The project aims to develop control systems for ground vehicles that are resilient to a variety of external attacks. Our approach is to combine control-level techniques and code-level techniques, resulting in the approach comprises of two major stages: control law design and control task synthesis. Control-level defenses address attacks on the environment of the controller, such as attacks on sensors, actuators, communication media (i.e., the network) and computational resources available to the controller.
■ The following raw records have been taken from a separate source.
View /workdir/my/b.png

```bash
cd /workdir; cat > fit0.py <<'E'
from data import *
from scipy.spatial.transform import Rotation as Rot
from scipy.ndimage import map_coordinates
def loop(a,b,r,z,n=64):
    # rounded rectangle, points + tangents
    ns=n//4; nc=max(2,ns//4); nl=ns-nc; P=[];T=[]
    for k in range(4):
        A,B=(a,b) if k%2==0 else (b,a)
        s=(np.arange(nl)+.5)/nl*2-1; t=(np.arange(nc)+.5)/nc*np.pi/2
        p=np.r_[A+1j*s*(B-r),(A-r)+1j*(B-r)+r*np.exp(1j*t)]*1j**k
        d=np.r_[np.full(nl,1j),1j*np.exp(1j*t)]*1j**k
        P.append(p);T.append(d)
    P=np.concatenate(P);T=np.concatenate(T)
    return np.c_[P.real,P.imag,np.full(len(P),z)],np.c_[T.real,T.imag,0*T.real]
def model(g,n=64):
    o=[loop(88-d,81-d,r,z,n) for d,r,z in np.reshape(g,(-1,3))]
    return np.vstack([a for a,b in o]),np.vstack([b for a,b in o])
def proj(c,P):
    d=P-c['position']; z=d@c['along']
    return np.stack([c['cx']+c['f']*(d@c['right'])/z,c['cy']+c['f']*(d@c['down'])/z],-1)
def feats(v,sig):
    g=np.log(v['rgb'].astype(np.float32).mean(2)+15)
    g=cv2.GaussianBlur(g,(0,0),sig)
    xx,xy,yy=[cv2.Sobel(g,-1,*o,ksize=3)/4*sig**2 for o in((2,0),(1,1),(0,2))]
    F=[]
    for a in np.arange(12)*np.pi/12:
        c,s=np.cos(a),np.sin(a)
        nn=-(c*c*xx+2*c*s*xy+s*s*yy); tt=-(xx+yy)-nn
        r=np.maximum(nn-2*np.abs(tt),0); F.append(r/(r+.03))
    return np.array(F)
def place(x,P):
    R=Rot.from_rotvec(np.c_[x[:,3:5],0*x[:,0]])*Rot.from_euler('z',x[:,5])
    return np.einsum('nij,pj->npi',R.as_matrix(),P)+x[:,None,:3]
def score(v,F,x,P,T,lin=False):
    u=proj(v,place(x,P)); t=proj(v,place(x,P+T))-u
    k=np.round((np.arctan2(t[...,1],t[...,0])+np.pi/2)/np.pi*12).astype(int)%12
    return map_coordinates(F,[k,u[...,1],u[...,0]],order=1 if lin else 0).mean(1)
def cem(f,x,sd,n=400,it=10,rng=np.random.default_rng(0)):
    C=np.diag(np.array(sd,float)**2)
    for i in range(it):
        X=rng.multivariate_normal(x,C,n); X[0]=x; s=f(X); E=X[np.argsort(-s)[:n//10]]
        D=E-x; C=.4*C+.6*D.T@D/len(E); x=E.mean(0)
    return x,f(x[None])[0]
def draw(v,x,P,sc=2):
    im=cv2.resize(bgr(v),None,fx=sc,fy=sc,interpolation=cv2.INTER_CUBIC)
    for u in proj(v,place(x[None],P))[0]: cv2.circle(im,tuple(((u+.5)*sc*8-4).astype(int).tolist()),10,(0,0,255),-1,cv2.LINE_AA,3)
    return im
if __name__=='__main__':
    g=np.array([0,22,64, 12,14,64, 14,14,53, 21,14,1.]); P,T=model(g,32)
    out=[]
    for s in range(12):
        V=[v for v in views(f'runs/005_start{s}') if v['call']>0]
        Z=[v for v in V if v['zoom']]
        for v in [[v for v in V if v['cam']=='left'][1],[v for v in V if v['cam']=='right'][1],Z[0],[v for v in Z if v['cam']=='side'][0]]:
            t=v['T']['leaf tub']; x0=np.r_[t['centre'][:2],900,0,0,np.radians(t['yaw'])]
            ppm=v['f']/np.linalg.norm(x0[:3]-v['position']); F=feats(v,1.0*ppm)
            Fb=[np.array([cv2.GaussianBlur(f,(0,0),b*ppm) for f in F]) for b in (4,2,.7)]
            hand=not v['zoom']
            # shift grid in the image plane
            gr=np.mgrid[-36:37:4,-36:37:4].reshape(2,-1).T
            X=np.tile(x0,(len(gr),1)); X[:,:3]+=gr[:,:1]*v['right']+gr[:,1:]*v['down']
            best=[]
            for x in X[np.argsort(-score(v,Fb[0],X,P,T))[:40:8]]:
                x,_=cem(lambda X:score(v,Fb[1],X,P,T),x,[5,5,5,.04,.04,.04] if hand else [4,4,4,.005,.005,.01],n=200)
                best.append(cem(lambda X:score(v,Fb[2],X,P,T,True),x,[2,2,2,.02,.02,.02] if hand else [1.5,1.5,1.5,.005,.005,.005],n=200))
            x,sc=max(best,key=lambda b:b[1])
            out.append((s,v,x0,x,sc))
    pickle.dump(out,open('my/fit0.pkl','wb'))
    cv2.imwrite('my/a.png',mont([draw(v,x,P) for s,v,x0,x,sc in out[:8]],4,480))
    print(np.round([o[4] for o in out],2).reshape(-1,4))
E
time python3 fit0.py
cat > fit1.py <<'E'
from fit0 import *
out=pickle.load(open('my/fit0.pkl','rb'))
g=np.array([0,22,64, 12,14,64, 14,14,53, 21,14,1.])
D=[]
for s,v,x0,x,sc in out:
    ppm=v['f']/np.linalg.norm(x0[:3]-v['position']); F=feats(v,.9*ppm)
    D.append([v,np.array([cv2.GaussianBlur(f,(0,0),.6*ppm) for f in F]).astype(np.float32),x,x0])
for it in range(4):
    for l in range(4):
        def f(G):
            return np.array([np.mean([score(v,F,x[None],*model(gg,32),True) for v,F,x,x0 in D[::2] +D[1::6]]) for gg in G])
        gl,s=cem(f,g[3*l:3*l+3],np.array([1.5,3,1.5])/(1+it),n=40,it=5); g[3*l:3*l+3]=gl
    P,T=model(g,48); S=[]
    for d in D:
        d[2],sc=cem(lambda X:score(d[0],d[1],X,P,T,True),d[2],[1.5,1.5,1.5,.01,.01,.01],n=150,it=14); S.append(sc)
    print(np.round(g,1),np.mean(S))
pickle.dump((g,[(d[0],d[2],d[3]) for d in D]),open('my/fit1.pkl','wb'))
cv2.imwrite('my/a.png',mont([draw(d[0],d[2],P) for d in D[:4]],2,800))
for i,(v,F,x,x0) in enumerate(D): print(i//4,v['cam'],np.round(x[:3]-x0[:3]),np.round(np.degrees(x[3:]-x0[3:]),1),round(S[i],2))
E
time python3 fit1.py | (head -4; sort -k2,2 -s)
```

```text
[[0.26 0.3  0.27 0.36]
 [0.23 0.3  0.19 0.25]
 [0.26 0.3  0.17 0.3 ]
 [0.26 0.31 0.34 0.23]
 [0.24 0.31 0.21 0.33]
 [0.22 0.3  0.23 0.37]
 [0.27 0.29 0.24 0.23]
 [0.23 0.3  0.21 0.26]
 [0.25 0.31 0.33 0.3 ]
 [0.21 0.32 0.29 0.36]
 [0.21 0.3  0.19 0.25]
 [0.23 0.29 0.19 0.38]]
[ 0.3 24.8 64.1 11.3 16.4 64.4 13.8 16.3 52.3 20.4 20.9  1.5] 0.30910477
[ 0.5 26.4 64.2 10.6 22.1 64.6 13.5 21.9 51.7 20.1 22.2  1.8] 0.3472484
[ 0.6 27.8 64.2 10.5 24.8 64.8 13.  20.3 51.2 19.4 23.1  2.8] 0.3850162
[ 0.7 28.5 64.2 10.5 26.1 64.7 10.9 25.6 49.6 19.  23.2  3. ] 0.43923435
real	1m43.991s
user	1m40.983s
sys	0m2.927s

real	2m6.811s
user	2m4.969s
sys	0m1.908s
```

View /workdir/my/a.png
Our work on control-level defenses builds upon ways to introduce redundancy within the control loop, as well as new methods for detection and identification of attacks. We utilize security-aware estimators and context-aware sensor-fusion techniques that identify an attack and allow the controller to pursue a mitigation strategy. Code-level defenses prevent injection of malicious code into the operation of the controller itself, achieved through verified code generation of control task code. The verification approach is embedded of the code generation algorithm into the Coq proof assistant.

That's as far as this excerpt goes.